Online Gambling began gaining in popularity in the 1990s. Originally, it appeared to be an end-run around government regulation, as online gambling operators could set up shop in offshore jurisdictions, making them completely accessible to anyone with a computer and a credit card. But as the Internet has grown, so has its reach, and the Department of Justice and Congress have begun exploring legal regulation.
However, the legality of online gambling remains a matter of debate in the United States and varies from state to state. For example, the Unlawful Internet Gambling Enforcement Act of 2006 has limited the ability of banks to transact with illegal internet gambling sites, but does not define online gambling as a whole. In addition, the Wire Act, which is often cited as prohibiting all forms of online gambling, does not cover online lottery, poker or casino sites.

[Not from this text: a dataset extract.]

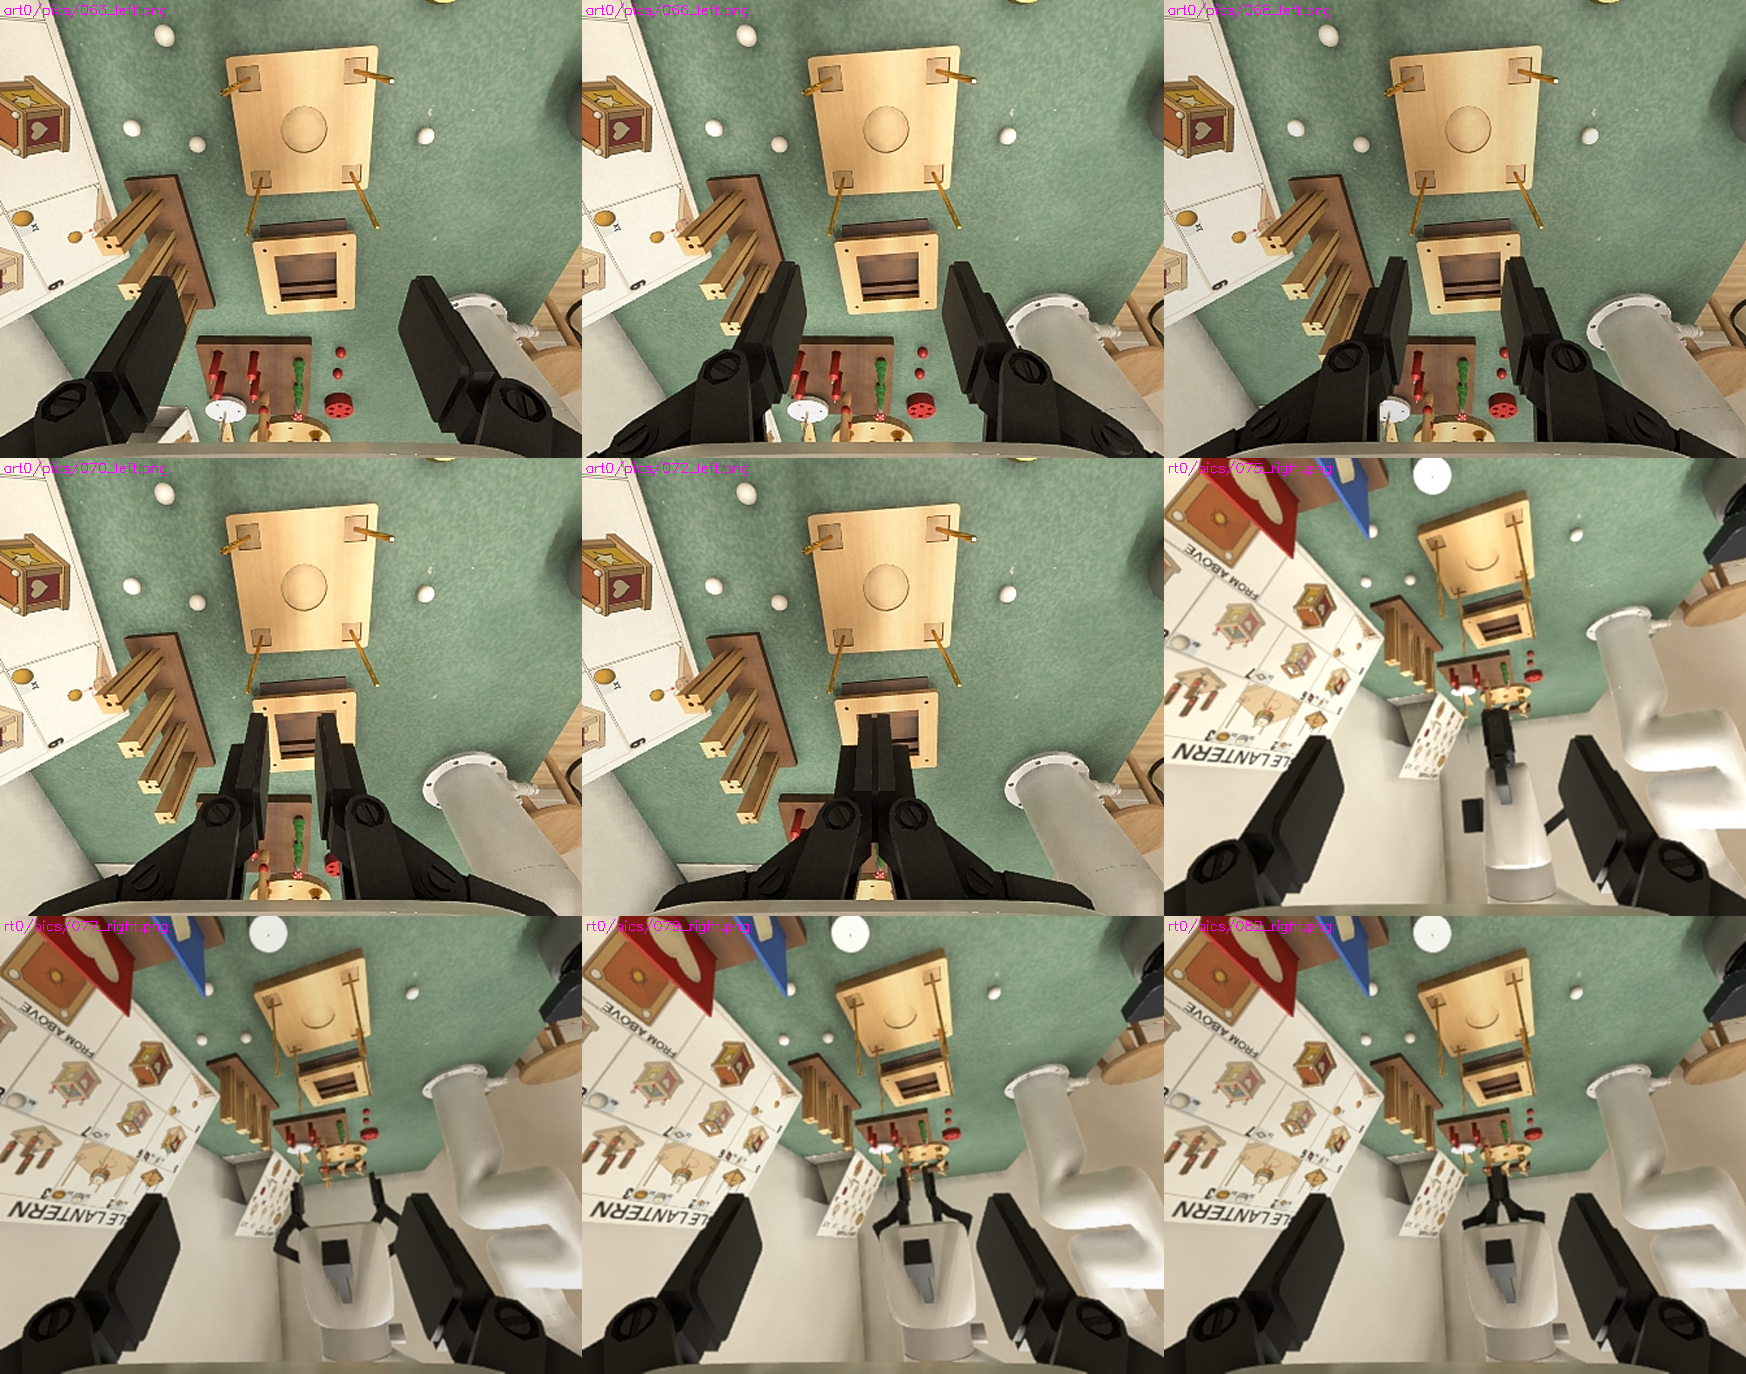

As a result, illegal gambling on the Internet may violate federal criminal statutes. However, since gambling is primarily governed by state law, federal law can be useful in bolstering state laws. Further, state officials are concerned about the potential for the internet to introduce illegal gambling into their jurisdictions. In order to combat this, states have begun to enforce stricter laws regarding online gambling.
Online gambling is illegal in most states. It is prohibited under 31 U.S.C. 5362(10). The Wire Act bans gambling on sporting events and contests, while the Travel Act prohibits betting on interstate commerce. In addition, certain activities involving illegal gambling may violate the Racketeer Influenced and Corrupt Organizations Act (RICO).